Keterpaduan antarketerampilan berbahasa (keterpaduan dalam ;bidang studi bahasa) terjadi dalam berbagai cara. Ada berbagai pendekatan yang disarankan oleh busching dan Schwartz antara lain model pertukaran komunikasi dan model pemecahan masalah pribadi. Masing-masing pendekatan memberikan kesempatan belajar bahasa yang tidak sama kepada anak-anak, dan semua memiliki keuntungan dalam penerapan kurikulum terpadu.
1.     Model Pertukaran Komunikasi
        Banyak kegiatan yang berupa percakapan secara semerta (spontan) dengan saling memberikan informasi. Misalnya dalam bermain “berjualan”, anak dengan sendirinya akan melakukan pertukaran komunikasi berupa menawarkan, menawar, mempengaruhi, menyetujui, dan sebagainya.

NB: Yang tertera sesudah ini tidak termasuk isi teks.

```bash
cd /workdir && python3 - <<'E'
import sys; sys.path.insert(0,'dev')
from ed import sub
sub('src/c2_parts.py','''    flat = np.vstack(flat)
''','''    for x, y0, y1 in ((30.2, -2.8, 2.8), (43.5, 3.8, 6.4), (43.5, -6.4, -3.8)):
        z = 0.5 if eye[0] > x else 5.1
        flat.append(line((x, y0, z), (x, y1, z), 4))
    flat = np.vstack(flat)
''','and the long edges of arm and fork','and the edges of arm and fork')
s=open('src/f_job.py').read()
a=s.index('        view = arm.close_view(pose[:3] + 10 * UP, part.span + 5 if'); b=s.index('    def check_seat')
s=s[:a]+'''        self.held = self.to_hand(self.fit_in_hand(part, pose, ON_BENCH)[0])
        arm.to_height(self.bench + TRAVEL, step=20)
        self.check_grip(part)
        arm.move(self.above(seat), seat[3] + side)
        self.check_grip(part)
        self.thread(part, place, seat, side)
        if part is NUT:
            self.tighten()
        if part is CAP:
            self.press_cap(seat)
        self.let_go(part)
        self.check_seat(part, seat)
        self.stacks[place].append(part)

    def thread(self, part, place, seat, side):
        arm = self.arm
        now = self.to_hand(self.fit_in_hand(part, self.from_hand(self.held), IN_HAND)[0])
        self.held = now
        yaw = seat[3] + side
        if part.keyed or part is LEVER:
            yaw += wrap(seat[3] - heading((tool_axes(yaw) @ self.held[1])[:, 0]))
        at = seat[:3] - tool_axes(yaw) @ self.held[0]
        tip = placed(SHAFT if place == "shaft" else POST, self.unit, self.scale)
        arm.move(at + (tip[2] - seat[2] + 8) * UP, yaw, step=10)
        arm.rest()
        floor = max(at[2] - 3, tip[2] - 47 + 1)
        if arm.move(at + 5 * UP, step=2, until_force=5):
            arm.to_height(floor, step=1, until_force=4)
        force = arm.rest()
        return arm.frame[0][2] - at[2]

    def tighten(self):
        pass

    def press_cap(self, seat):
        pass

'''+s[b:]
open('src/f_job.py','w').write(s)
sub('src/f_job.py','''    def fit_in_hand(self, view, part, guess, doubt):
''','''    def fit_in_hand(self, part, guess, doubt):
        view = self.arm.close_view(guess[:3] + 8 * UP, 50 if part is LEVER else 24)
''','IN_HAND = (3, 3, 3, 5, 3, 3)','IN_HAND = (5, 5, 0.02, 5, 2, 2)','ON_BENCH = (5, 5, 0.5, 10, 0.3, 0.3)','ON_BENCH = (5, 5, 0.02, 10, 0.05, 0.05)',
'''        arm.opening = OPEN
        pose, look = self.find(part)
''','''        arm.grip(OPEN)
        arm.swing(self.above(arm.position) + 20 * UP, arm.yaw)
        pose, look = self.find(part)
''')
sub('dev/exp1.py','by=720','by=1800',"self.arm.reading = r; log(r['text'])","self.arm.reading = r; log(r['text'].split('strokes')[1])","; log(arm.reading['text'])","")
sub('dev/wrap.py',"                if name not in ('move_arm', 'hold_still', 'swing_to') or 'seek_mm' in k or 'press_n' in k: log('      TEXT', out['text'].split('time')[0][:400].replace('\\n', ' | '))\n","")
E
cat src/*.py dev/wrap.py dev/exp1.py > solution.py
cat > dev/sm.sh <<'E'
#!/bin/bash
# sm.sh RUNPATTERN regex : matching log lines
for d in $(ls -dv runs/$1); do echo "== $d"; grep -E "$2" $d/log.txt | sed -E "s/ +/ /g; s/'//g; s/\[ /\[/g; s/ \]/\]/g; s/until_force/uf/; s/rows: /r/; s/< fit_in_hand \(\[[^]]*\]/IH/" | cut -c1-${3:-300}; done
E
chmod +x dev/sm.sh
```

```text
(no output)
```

2.     Model Pemecahan Masalah Pribadi
        Anak – anak sering merasa tidak tenang karena masalah yang di hadapi, misalnya: kehilangan pensil , penggaris dan sebagainya. Guru dapat mengadakan diskusi tidak resmi untuk mengatasi masalah tersebut. Pembelajaran dimulai dengan diskusi kelompok dimana tugas tiap kelompok adalah memberikan gagasan tentang bagaimana terjadinya kehilangan barang tersebut. Selanjutnya setiap kelompok menuliskan hasil diskusi , kemudian wakilo setiap kelompok melaporkan hasil diskusinya di depan kelas.
Adapun keunggulan model pemecahan masalah pribadi sebagai berikut:
1. Melatih siswa untuk bersosialisasi dalam mendiskusikan masalah .
2. Memecahkan masalah yang dihadapi secara realistis
3. Mengidentifikasi dan melakukan penyelidikan.
4. Menafsirkan dan mengevaluasi hasil pengamatan.
5. Merangsang perkembangan kemajuan berfikir siswa untuk menyelesaikan masalah yang dihadapi dengan tepat
Adapun kelemahannya adalah:
Jika ada siswa yang malas untuk berpikir, dia hanya akan ikut pendapat dari teman-temannya tanpa berpikir panjang mengenai masalah yang tengah di sugukan.